I am looking for example where things in python would be easier to program just because it is dynamically typed?
I want to compare it with Haskell type system because its static typing doesn't get in the way like c# or java. Can I program in Haskell as I can in python without static typing being a hindrance?
PS: I am a python user and have played around little bit with ML and Haskell.. ... I hope it is clear now..
Can I program in Haskell as I can in python without static typing being a hindrance
Yes.
To elaborate, I would say the main gotcha will be the use of existential types in Haskell for heterogeneous data structures (regular data structures holding lists of variously typed elements). This often catches OO people used to a top "Object" type. It often catches Lisp/Scheme programmers.
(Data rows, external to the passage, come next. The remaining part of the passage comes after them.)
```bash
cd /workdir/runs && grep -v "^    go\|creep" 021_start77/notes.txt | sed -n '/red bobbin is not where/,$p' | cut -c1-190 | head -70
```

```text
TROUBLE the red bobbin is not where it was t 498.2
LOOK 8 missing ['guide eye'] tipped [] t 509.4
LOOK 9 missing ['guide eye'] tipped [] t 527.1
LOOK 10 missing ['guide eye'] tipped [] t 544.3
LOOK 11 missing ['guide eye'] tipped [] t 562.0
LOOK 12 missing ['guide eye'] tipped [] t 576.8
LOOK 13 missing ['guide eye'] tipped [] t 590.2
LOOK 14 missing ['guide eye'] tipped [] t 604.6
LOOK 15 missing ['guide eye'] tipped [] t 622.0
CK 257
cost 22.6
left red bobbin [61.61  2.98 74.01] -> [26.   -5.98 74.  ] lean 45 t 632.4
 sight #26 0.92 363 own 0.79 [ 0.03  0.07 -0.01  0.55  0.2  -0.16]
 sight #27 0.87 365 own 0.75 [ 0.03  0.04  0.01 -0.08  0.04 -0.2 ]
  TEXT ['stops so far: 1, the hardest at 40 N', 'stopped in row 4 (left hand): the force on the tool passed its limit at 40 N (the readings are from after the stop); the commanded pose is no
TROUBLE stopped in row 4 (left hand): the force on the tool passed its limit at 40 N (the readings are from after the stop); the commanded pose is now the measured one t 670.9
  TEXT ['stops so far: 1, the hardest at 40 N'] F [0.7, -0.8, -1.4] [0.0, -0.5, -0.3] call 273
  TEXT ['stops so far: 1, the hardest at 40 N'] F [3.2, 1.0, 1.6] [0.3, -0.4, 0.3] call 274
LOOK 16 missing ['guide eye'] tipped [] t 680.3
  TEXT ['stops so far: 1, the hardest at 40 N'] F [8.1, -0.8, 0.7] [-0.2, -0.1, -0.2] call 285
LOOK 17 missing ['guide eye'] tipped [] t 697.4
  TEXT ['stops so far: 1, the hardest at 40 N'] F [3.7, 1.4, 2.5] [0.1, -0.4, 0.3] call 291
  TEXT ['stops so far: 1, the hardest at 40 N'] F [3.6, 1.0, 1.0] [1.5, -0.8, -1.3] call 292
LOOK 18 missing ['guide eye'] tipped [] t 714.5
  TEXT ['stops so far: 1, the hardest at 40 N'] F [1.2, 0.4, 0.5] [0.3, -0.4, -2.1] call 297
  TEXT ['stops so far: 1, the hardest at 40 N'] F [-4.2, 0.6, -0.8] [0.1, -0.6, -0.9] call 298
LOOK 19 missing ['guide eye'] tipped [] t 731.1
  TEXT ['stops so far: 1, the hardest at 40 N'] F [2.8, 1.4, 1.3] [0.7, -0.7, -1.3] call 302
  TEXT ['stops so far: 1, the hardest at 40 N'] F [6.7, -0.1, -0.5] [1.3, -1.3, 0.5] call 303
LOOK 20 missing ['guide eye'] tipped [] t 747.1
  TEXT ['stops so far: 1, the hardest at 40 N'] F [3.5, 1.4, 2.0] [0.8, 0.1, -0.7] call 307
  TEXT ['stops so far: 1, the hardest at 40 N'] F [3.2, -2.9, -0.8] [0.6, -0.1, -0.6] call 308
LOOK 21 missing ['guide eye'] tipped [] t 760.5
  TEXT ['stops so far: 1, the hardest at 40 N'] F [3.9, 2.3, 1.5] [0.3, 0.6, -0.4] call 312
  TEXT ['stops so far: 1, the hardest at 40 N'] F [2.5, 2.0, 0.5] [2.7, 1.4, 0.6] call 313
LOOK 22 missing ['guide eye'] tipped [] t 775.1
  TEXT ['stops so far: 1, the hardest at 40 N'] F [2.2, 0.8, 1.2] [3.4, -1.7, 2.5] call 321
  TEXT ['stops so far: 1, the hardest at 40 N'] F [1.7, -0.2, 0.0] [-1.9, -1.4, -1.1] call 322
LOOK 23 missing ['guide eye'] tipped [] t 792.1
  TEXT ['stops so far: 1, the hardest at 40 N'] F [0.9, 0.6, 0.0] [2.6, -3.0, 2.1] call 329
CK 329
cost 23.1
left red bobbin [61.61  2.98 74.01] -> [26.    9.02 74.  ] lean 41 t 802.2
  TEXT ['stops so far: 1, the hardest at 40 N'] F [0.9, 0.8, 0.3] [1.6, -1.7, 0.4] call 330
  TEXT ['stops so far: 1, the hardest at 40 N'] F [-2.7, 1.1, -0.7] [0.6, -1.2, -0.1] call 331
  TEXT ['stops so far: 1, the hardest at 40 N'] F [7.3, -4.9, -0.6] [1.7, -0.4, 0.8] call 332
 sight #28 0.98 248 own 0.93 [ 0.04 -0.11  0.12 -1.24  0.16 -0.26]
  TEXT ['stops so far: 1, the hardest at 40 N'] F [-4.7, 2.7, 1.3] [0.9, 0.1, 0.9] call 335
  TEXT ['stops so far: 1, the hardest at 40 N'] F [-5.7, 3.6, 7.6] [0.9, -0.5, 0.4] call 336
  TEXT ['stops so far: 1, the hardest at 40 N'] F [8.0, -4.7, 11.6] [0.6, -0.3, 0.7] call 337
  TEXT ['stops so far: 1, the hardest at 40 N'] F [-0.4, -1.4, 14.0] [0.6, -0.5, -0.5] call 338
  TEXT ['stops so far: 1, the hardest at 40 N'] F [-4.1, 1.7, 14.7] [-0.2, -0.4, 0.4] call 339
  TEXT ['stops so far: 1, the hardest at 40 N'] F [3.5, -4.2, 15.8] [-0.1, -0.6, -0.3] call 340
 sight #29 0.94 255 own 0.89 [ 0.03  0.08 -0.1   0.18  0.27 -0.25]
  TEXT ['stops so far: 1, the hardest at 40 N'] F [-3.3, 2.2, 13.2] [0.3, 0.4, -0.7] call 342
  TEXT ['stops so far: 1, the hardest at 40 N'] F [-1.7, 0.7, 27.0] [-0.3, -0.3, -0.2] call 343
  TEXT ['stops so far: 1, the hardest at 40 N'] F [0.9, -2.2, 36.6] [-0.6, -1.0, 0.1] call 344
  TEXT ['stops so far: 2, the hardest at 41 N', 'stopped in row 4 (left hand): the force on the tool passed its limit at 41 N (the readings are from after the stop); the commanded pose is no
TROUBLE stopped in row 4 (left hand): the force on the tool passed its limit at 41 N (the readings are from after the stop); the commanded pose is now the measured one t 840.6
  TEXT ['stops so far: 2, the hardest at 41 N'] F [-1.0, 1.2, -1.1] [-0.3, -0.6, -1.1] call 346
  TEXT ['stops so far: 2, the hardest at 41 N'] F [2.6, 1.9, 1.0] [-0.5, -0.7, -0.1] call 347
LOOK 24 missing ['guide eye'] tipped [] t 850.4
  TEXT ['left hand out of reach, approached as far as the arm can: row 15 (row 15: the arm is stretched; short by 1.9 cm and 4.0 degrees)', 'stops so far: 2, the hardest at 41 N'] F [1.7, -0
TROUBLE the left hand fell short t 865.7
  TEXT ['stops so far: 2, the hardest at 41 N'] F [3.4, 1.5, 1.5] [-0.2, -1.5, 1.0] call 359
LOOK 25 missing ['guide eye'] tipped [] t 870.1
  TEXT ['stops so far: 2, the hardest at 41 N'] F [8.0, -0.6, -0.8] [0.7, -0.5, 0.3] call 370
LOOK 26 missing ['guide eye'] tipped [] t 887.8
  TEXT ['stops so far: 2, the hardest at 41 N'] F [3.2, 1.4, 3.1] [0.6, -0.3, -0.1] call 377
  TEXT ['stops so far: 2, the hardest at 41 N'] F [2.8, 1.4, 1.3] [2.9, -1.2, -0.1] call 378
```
But I'm not sure it will matter to a Pythonista.
Try to write some Haskell, and come back when you get a confusing type error.
You should think of static typing as a benefit -- it checks a lot of things for you, and the more you lean on it, the less things you have to test for. In addition, it enables the compiler to make your code much faster.
Well for one you can't create a list containing multiple types of values without wrappers (like to get a list that may contain a string or an int, you'd have to create a list of Either Int String and wrap each item in a Left or a Right).
You also can't define a function that may return multiple types of values (like if someCondition then 1 else "this won't compile"), again, without using wrappers.
Like Chris said, this is one objective question (what can a dynamically typed language do that a statically typed one can't?) and one subjective question (can I use Haskell without static typing being a hindrance). So you're going to get mostly subjective answers, because the first question is not as interesting.
For me, the biggest hindrance was Haskell's IO type, because I had to stop and think about what code does I/O and what code doesn't, and explicitly pass information between the two. Everything else was pretty easy. If you commonly write
if someCondition:
return 1
else:
return "other"
Then you're making your own problems, Python just doesn't stop you from doing it. Haskell will, and that's about the only difference. The only exception is that this is sort of common in Python:
if someErrorCondition:
return None
else:
return NewItem(Success)
You can't do that in Haskell because there is no common None object. But there are easy ways to work around it.
I did find the type errors confusing at first, but I learned to read them in about a week.
I want to echo Don's advice: just try writing some Haskell and come back when you get a confusing type error.